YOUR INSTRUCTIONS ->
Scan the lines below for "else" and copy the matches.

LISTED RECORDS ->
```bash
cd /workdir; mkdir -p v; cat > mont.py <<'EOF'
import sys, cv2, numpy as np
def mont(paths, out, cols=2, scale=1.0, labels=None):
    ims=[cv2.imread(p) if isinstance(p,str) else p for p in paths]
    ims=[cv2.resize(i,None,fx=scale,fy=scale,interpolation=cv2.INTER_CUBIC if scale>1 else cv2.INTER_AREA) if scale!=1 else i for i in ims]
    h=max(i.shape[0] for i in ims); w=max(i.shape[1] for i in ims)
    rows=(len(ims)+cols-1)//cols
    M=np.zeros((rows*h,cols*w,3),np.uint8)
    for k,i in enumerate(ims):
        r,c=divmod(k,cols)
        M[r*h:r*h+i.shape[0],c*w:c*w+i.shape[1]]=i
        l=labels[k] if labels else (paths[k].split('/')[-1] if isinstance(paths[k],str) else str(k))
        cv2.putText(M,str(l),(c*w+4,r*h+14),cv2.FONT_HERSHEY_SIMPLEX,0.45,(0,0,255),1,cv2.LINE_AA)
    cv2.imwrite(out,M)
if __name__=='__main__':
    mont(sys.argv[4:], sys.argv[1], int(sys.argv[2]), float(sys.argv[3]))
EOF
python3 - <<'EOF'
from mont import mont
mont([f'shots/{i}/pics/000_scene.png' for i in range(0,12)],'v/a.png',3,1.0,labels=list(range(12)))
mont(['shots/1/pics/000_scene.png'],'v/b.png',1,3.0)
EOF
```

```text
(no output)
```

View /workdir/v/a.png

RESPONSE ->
    ims=[cv2.imread(p) if isinstance(p,str) else p for p in paths]
    ims=[cv2.resize(i,None,fx=scale,fy=scale,interpolation=cv2.INTER_CUBIC if scale>1 else cv2.INTER_AREA) if scale!=1 else i for i in ims]
        l=labels[k] if labels else (paths[k].split('/')[-1] if isinstance(paths[k],str) else str(k))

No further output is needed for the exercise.